As a follow-up to my last posting about combined exclusions of $10 Million, I would not recommend giving up those formula clauses, yet. For one thing, if Spouse A dies in a $5 Million year, the spouse gets the exclusion in that year and it is locked in. The estate can grow for the benefit of the surviving spouse, children and grandchildren for at least two generations (since the GST inclusion ratio is 1.0). If the other spouse dies later having remarried a wealthier new spouse, that would be lost if it were jointly titled. So, its good to keep those formula clauses intact.
Happy New Year
I’m out today, hopefully attending an non-rainy outdoor hockey game. See you on January 2. Have a Happy and prosperous New Year.
Portable Estate Tax Exclusions
One new concept in the 2010 Tax Act is in Section 303 of the Act which specifies that when a spouse dies the surviving spouse can elect to carry over to his or her estate the unused unified credit. Thus if H dies with a $5 Million estate and leaves it all to the wife, the Executor can elect to have it apply to her estate when she dies. But there is a curve ball in here. The act uses the term, “last such deceased spouse of such surviving spouse”. Let’s say that spouse one died and had $4 Million left over and then surviving spouse remarries. Spouse Two dies leaving a $5 Million estate to Spouse two’s children. Suddenly surviving spouse has no portability of that $5 Million. Thus, her estate loses that. And we don’t know the effect if spouse one dies in 2011 or 2012 and then the surviving spouse dies in 2013 with a $1 Million exclusion.
When Homes are a Home
Phil Driscoll owns two homes. One in Cleveland Tennessee and a lake home outside of Cleveland Tennessee. Phil Driscoll is an ordained gospel minister. Phil Driscoll Ministries paid for both homes and it was excluded from his income under the Pastor’s Housing allowance under Section 107 of the Internal Revenue Code of 1986. The IRS felt that to be a bit greedy and assessed him with additional income and fraud penalties. Rev. Driscoll took the IRS to tax Court. The IRS argued that the use of the word “home” in Section 107 refers only to one home. Rev. Driscoll countered that in Section 7701(m) the Code provides that singular may include plural. Further, the legislative history did not forbid that interpretation. For those reasons the Tax Court ruled in Driscoll, et ux v. Commissioner, 135 TC 27 (2010) that both houses were homes for the purposes of Section 107 and both could be excluded from income. It was a split and narrow decision, but one that shows two things: (1) The IRS Code does by its own design create issues such as this and (2) That statutory language brings in Legislative History when Courts attempt to resolve these types of issues. This case is a big win for Pastors, but more importantly, it makes very clear another point, that when faced with a case where the IRS is taking a narrow reading of the law, one needs to look at the entirety of the Code to see if there is definitional assistance elsewhere and look to the Legislative History to make sure you have either neutral support or positive support from that history.

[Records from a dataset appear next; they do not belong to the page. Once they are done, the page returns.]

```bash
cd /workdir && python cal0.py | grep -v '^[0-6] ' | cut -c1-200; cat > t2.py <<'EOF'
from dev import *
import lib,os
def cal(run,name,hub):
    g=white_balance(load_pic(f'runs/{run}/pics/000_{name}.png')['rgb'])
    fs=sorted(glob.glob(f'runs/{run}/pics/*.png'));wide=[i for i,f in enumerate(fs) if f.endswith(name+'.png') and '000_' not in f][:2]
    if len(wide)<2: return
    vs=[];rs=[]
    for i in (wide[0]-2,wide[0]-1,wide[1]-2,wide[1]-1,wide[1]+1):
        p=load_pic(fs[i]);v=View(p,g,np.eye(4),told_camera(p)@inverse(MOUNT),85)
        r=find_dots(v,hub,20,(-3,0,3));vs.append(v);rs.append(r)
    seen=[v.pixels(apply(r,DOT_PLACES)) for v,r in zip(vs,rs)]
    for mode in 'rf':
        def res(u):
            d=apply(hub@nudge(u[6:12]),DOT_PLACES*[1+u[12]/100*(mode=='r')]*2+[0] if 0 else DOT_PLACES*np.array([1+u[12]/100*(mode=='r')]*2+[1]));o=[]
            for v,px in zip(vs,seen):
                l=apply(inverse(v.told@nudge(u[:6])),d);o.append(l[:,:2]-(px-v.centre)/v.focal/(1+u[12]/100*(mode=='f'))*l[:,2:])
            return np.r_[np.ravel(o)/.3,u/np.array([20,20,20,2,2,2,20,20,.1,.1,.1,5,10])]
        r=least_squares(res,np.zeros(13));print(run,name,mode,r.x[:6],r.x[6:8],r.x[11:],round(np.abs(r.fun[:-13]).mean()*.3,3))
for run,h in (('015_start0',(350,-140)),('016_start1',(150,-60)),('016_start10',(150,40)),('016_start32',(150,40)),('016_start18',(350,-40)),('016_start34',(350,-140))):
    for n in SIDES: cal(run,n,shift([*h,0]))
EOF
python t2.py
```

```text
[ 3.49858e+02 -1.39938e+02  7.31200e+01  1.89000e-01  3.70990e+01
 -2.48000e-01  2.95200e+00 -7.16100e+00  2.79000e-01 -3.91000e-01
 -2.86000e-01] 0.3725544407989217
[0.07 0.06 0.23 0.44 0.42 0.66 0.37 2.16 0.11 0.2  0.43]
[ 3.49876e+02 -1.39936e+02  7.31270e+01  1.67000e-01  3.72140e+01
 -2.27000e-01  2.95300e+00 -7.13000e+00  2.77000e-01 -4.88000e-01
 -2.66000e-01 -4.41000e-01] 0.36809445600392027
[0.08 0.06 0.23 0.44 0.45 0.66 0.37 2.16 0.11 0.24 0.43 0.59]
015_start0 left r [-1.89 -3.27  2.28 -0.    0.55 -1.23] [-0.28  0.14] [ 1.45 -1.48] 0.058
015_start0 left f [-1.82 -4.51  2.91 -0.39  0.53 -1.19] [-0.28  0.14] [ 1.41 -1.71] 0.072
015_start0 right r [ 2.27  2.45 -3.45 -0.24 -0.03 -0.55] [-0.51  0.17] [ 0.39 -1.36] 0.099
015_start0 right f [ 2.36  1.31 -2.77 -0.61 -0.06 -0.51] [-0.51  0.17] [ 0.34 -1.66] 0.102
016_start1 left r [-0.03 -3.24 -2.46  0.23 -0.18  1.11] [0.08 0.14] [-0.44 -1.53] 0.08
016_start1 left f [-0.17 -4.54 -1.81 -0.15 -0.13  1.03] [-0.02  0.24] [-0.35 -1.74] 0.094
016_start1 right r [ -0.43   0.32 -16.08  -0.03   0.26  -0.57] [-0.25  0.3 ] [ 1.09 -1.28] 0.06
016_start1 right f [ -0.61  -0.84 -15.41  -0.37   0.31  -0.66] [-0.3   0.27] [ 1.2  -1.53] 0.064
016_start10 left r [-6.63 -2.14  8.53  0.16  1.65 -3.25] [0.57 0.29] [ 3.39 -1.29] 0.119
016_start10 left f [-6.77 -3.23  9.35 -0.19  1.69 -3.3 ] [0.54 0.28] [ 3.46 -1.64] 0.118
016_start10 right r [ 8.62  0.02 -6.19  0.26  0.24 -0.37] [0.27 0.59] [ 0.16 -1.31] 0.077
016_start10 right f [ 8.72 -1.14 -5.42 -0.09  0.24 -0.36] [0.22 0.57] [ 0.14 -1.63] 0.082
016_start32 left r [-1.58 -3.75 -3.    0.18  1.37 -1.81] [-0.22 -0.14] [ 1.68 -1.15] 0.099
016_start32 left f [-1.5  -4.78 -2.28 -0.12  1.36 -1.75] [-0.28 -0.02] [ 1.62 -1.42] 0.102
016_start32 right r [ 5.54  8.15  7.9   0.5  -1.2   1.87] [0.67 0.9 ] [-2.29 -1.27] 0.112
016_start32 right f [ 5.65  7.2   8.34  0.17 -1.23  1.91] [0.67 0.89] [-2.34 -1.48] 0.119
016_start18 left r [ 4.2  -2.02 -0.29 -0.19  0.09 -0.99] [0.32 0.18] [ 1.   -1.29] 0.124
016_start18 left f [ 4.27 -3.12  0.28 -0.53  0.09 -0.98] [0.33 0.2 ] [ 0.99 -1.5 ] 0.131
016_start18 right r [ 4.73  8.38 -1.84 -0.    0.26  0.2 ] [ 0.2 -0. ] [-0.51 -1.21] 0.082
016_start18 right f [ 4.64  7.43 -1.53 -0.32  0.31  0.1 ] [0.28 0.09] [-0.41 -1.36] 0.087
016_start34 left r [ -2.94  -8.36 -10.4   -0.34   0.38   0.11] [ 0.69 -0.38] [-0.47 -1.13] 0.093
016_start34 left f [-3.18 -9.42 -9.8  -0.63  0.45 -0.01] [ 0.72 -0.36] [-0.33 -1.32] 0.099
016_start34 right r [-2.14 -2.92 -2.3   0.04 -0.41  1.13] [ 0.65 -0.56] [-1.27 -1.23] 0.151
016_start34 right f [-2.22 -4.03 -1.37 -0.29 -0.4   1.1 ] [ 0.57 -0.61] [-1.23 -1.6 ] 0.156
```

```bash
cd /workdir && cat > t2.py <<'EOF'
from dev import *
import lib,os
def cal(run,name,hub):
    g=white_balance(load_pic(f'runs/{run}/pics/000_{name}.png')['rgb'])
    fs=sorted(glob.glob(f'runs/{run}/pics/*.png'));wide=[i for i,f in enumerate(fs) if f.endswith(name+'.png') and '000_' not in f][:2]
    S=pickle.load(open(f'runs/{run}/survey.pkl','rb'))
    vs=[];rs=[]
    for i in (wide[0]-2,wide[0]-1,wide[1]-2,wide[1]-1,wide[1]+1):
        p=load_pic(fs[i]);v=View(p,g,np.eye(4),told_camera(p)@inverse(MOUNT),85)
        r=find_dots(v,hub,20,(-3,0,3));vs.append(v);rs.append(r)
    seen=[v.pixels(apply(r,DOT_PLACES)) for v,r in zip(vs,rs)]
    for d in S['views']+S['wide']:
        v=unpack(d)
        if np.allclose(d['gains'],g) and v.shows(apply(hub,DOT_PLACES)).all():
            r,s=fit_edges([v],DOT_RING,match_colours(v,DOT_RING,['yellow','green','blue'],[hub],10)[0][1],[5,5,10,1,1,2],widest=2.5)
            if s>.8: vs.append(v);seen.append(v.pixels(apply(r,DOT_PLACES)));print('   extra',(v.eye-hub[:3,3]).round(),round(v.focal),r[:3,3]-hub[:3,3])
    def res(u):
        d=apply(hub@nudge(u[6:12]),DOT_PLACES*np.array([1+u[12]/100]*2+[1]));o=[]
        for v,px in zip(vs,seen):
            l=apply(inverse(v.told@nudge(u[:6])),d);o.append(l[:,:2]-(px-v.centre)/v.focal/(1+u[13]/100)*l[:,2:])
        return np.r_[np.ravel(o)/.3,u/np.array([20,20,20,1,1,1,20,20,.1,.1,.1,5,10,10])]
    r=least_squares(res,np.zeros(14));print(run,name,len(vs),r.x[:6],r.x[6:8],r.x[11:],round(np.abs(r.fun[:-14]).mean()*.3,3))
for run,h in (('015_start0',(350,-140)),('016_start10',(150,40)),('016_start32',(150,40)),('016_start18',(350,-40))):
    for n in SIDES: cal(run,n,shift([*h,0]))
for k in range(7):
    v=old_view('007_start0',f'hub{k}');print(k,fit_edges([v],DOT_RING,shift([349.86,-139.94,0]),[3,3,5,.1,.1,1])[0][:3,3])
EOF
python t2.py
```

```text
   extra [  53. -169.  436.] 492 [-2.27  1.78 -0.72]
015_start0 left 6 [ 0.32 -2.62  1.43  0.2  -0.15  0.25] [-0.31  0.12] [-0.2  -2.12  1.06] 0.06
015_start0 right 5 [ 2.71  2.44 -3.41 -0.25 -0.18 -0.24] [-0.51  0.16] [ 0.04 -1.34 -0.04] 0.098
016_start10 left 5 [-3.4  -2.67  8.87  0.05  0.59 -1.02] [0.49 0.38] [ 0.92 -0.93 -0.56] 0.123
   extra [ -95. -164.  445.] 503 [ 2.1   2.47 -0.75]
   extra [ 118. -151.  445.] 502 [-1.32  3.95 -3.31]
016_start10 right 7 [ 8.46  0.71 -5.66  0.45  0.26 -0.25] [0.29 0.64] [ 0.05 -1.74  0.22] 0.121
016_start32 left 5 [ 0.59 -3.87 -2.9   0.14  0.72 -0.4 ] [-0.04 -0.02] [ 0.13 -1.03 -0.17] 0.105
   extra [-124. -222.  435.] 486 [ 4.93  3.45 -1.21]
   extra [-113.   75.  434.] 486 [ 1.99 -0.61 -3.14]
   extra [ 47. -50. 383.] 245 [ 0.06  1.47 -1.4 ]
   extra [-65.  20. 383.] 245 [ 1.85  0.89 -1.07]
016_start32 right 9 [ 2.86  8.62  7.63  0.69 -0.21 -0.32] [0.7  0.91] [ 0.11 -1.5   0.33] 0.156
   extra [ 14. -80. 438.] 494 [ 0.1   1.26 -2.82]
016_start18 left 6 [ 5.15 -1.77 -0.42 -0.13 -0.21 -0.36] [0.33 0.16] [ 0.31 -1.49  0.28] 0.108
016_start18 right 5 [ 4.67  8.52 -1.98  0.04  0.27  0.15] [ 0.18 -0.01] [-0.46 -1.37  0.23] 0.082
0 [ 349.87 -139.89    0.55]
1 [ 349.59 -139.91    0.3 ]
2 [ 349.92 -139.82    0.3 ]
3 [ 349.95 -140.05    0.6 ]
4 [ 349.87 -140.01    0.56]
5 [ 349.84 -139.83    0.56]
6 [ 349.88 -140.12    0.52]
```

To Gift or Not to Gift that is the Question
With the reunification of gift and estate tax tables starting in 2011, it might be worthwhile to make gifts at the new $5 Million levels before Congress reduces it. With gift splitting, this means that a married couple could give up to $10 Million to the next generations. The issues: (1) What if they lower the exclusion rate after 2012 to say $2.5 Million and the couple dies in say 2013. Does that mean that the $5 Million already given away is now subject to estate taxes? Under the strict language of the Code that’s a possible conclusion. But what if Mom and Pop’s assets are below the amount of the Tax can the IRS go after the assets given away? That’s more complicated. That goes into the issue of transferee liability. If you receive something subject to a transfer tax and that tax isn’t paid, normally the tax follows the asset. But in this case, the gift tax was paid by the unified credit exclusion and just because that exclusion changed does not make that asset a transferred asset in my view. However, it is something to be concerned about. As we near the end of 2012, it may very well be good to go ahead and make gifts. (2) Liquidity. Ma and Pa may want to limit gifts to ensure liquidity to them. And the only gifts that will work are outright gifts without any retained ownership of them. (You can make gifts in trust for other people, just not yourself-if you did, keep the beneficial interest it would trigger an estate tax on your death). So, folks need to plan what their needs will be long term before such a gift. (3) Vermont residents may be some gift tax issues. So, check with your local attorneys to be sure that you are not running afoul of a state gift tax liability.